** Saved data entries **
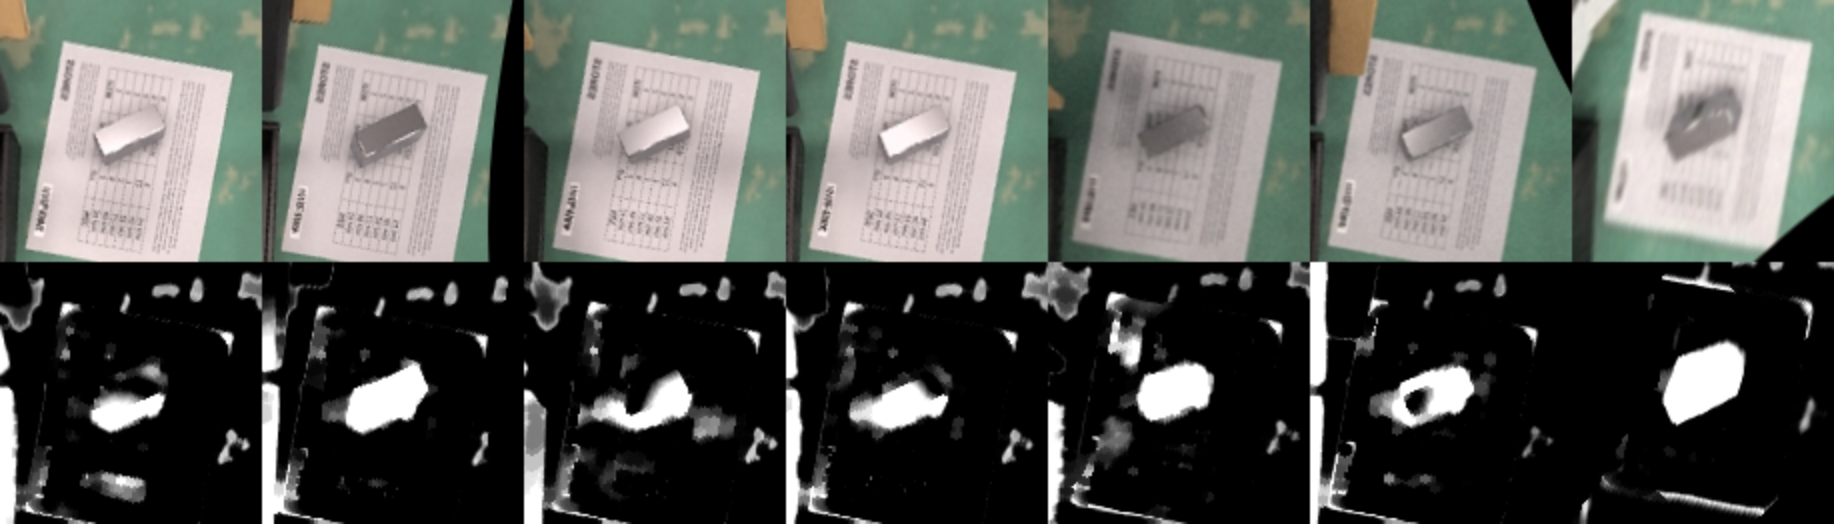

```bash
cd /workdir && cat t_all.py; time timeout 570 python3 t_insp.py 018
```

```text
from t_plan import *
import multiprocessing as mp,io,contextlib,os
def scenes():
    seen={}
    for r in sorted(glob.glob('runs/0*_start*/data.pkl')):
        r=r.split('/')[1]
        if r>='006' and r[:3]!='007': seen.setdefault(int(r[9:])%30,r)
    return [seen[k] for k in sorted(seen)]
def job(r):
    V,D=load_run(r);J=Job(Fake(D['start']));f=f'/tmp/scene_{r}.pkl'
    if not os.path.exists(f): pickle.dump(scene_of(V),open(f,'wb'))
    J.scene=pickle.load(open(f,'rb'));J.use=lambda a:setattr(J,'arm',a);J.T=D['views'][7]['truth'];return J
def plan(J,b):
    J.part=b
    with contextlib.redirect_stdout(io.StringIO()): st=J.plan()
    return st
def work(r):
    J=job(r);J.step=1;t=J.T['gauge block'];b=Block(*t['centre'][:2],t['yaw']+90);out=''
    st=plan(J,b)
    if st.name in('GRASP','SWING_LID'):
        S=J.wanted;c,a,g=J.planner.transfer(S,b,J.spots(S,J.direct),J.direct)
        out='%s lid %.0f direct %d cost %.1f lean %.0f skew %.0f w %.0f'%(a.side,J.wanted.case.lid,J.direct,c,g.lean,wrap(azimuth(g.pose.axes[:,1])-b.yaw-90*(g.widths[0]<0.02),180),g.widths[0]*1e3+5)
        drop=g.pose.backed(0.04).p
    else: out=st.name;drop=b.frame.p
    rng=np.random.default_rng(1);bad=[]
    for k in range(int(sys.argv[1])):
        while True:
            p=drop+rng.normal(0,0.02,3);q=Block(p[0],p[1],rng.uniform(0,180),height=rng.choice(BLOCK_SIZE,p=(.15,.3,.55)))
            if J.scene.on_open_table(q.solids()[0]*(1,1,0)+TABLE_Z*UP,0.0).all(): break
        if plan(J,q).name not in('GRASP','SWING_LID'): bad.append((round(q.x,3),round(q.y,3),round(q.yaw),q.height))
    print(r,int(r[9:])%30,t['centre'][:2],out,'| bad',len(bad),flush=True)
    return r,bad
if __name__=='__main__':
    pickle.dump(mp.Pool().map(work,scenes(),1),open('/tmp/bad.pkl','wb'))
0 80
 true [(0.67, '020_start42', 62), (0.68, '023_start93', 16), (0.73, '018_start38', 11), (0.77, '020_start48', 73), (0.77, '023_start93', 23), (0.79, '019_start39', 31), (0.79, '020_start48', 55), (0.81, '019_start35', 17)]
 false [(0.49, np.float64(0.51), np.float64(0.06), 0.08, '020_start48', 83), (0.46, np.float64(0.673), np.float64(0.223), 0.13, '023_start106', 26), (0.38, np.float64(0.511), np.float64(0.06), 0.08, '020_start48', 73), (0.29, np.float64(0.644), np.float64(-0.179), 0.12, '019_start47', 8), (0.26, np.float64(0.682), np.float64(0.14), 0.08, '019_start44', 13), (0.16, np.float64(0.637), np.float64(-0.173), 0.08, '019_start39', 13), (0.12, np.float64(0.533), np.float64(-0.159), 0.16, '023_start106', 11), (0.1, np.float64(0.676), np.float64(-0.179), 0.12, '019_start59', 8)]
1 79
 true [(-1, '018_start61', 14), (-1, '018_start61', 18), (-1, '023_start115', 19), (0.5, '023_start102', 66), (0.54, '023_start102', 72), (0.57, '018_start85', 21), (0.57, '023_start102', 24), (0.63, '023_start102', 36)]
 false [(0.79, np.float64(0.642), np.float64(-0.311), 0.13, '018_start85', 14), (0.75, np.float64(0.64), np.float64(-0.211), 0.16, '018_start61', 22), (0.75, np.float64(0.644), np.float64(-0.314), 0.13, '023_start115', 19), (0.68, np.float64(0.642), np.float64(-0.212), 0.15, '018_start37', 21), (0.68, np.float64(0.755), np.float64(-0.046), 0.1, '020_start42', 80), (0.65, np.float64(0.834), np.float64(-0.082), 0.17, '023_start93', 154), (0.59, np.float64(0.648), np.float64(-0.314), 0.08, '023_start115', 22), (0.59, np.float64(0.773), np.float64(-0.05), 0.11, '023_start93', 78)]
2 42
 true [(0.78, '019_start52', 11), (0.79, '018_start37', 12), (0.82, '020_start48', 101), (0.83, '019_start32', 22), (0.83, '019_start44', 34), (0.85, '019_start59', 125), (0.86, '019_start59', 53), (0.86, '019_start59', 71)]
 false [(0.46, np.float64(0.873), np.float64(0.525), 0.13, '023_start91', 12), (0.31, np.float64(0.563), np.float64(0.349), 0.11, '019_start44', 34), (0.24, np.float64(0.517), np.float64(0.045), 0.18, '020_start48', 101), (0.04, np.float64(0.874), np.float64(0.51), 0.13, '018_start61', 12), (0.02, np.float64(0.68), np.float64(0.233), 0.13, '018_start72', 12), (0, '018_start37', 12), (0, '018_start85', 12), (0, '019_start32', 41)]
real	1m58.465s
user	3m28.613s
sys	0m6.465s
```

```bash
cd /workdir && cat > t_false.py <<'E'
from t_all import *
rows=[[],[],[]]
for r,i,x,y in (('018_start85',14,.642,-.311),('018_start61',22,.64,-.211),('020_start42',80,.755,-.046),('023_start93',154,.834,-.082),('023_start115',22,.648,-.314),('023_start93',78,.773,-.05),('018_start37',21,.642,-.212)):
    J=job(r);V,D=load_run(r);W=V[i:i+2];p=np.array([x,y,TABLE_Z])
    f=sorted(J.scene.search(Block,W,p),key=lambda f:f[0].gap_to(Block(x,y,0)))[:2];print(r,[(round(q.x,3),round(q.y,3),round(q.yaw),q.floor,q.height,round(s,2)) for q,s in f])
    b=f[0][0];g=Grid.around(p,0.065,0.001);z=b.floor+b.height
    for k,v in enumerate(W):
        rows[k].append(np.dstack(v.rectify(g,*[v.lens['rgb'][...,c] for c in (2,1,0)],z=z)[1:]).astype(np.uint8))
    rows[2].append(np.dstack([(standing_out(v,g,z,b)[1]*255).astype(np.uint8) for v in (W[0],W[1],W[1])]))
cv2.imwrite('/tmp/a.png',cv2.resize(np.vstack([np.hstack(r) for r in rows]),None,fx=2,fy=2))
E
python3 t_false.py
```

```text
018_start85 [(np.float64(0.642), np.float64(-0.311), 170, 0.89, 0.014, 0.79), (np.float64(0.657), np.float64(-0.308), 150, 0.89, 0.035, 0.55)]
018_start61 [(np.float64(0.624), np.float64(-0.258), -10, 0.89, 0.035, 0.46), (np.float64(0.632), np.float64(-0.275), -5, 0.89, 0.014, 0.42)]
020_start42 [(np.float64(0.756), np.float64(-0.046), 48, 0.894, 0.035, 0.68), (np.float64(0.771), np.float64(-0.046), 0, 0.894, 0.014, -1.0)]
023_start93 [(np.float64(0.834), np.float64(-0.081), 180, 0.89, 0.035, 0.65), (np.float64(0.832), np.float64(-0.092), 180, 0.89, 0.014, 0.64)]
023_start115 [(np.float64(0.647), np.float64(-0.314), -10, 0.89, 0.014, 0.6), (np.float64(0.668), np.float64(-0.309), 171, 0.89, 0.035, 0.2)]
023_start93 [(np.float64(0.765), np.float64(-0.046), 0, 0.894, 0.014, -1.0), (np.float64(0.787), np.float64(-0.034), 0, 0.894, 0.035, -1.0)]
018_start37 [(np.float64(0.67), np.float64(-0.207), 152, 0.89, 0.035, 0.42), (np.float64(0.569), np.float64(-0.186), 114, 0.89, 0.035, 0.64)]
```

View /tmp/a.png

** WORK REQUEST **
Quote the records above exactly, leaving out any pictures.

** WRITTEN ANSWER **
```bash
cd /workdir && cat t_all.py; time timeout 570 python3 t_insp.py 018
```

```text
from t_plan import *
import multiprocessing as mp,io,contextlib,os
def scenes():
    seen={}
    for r in sorted(glob.glob('runs/0*_start*/data.pkl')):
        r=r.split('/')[1]
        if r>='006' and r[:3]!='007': seen.setdefault(int(r[9:])%30,r)
    return [seen[k] for k in sorted(seen)]
def job(r):
    V,D=load_run(r);J=Job(Fake(D['start']));f=f'/tmp/scene_{r}.pkl'
    if not os.path.exists(f): pickle.dump(scene_of(V),open(f,'wb'))
    J.scene=pickle.load(open(f,'rb'));J.use=lambda a:setattr(J,'arm',a);J.T=D['views'][7]['truth'];return J
def plan(J,b):
    J.part=b
    with contextlib.redirect_stdout(io.StringIO()): st=J.plan()
    return st
def work(r):
    J=job(r);J.step=1;t=J.T['gauge block'];b=Block(*t['centre'][:2],t['yaw']+90);out=''
    st=plan(J,b)
    if st.name in('GRASP','SWING_LID'):
        S=J.wanted;c,a,g=J.planner.transfer(S,b,J.spots(S,J.direct),J.direct)
        out='%s lid %.0f direct %d cost %.1f lean %.0f skew %.0f w %.0f'%(a.side,J.wanted.case.lid,J.direct,c,g.lean,wrap(azimuth(g.pose.axes[:,1])-b.yaw-90*(g.widths[0]<0.02),180),g.widths[0]*1e3+5)
        drop=g.pose.backed(0.04).p
    else: out=st.name;drop=b.frame.p
    rng=np.random.default_rng(1);bad=[]
    for k in range(int(sys.argv[1])):
        while True:
            p=drop+rng.normal(0,0.02,3);q=Block(p[0],p[1],rng.uniform(0,180),height=rng.choice(BLOCK_SIZE,p=(.15,.3,.55)))
            if J.scene.on_open_table(q.solids()[0]*(1,1,0)+TABLE_Z*UP,0.0).all(): break
        if plan(J,q).name not in('GRASP','SWING_LID'): bad.append((round(q.x,3),round(q.y,3),round(q.yaw),q.height))
    print(r,int(r[9:])%30,t['centre'][:2],out,'| bad',len(bad),flush=True)
    return r,bad
if __name__=='__main__':
    pickle.dump(mp.Pool().map(work,scenes(),1),open('/tmp/bad.pkl','wb'))
0 80
 true [(0.67, '020_start42', 62), (0.68, '023_start93', 16), (0.73, '018_start38', 11), (0.77, '020_start48', 73), (0.77, '023_start93', 23), (0.79, '019_start39', 31), (0.79, '020_start48', 55), (0.81, '019_start35', 17)]
 false [(0.49, np.float64(0.51), np.float64(0.06), 0.08, '020_start48', 83), (0.46, np.float64(0.673), np.float64(0.223), 0.13, '023_start106', 26), (0.38, np.float64(0.511), np.float64(0.06), 0.08, '020_start48', 73), (0.29, np.float64(0.644), np.float64(-0.179), 0.12, '019_start47', 8), (0.26, np.float64(0.682), np.float64(0.14), 0.08, '019_start44', 13), (0.16, np.float64(0.637), np.float64(-0.173), 0.08, '019_start39', 13), (0.12, np.float64(0.533), np.float64(-0.159), 0.16, '023_start106', 11), (0.1, np.float64(0.676), np.float64(-0.179), 0.12, '019_start59', 8)]
1 79
 true [(-1, '018_start61', 14), (-1, '018_start61', 18), (-1, '023_start115', 19), (0.5, '023_start102', 66), (0.54, '023_start102', 72), (0.57, '018_start85', 21), (0.57, '023_start102', 24), (0.63, '023_start102', 36)]
 false [(0.79, np.float64(0.642), np.float64(-0.311), 0.13, '018_start85', 14), (0.75, np.float64(0.64), np.float64(-0.211), 0.16, '018_start61', 22), (0.75, np.float64(0.644), np.float64(-0.314), 0.13, '023_start115', 19), (0.68, np.float64(0.642), np.float64(-0.212), 0.15, '018_start37', 21), (0.68, np.float64(0.755), np.float64(-0.046), 0.1, '020_start42', 80), (0.65, np.float64(0.834), np.float64(-0.082), 0.17, '023_start93', 154), (0.59, np.float64(0.648), np.float64(-0.314), 0.08, '023_start115', 22), (0.59, np.float64(0.773), np.float64(-0.05), 0.11, '023_start93', 78)]
2 42
 true [(0.78, '019_start52', 11), (0.79, '018_start37', 12), (0.82, '020_start48', 101), (0.83, '019_start32', 22), (0.83, '019_start44', 34), (0.85, '019_start59', 125), (0.86, '019_start59', 53), (0.86, '019_start59', 71)]
 false [(0.46, np.float64(0.873), np.float64(0.525), 0.13, '023_start91', 12), (0.31, np.float64(0.563), np.float64(0.349), 0.11, '019_start44', 34), (0.24, np.float64(0.517), np.float64(0.045), 0.18, '020_start48', 101), (0.04, np.float64(0.874), np.float64(0.51), 0.13, '018_start61', 12), (0.02, np.float64(0.68), np.float64(0.233), 0.13, '018_start72', 12), (0, '018_start37', 12), (0, '018_start85', 12), (0, '019_start32', 41)]
real	1m58.465s
user	3m28.613s
sys	0m6.465s
```

```bash
cd /workdir && cat > t_false.py <<'E'
from t_all import *
rows=[[],[],[]]
for r,i,x,y in (('018_start85',14,.642,-.311),('018_start61',22,.64,-.211),('020_start42',80,.755,-.046),('023_start93',154,.834,-.082),('023_start115',22,.648,-.314),('023_start93',78,.773,-.05),('018_start37',21,.642,-.212)):
    J=job(r);V,D=load_run(r);W=V[i:i+2];p=np.array([x,y,TABLE_Z])
    f=sorted(J.scene.search(Block,W,p),key=lambda f:f[0].gap_to(Block(x,y,0)))[:2];print(r,[(round(q.x,3),round(q.y,3),round(q.yaw),q.floor,q.height,round(s,2)) for q,s in f])
    b=f[0][0];g=Grid.around(p,0.065,0.001);z=b.floor+b.height
    for k,v in enumerate(W):
        rows[k].append(np.dstack(v.rectify(g,*[v.lens['rgb'][...,c] for c in (2,1,0)],z=z)[1:]).astype(np.uint8))
    rows[2].append(np.dstack([(standing_out(v,g,z,b)[1]*255).astype(np.uint8) for v in (W[0],W[1],W[1])]))
cv2.imwrite('/tmp/a.png',cv2.resize(np.vstack([np.hstack(r) for r in rows]),None,fx=2,fy=2))
E
python3 t_false.py
```

```text
018_start85 [(np.float64(0.642), np.float64(-0.311), 170, 0.89, 0.014, 0.79), (np.float64(0.657), np.float64(-0.308), 150, 0.89, 0.035, 0.55)]
018_start61 [(np.float64(0.624), np.float64(-0.258), -10, 0.89, 0.035, 0.46), (np.float64(0.632), np.float64(-0.275), -5, 0.89, 0.014, 0.42)]
020_start42 [(np.float64(0.756), np.float64(-0.046), 48, 0.894, 0.035, 0.68), (np.float64(0.771), np.float64(-0.046), 0, 0.894, 0.014, -1.0)]
023_start93 [(np.float64(0.834), np.float64(-0.081), 180, 0.89, 0.035, 0.65), (np.float64(0.832), np.float64(-0.092), 180, 0.89, 0.014, 0.64)]
023_start115 [(np.float64(0.647), np.float64(-0.314), -10, 0.89, 0.014, 0.6), (np.float64(0.668), np.float64(-0.309), 171, 0.89, 0.035, 0.2)]
023_start93 [(np.float64(0.765), np.float64(-0.046), 0, 0.894, 0.014, -1.0), (np.float64(0.787), np.float64(-0.034), 0, 0.894, 0.035, -1.0)]
018_start37 [(np.float64(0.67), np.float64(-0.207), 152, 0.89, 0.035, 0.42), (np.float64(0.569), np.float64(-0.186), 114, 0.89, 0.035, 0.64)]
```

View /tmp/a.png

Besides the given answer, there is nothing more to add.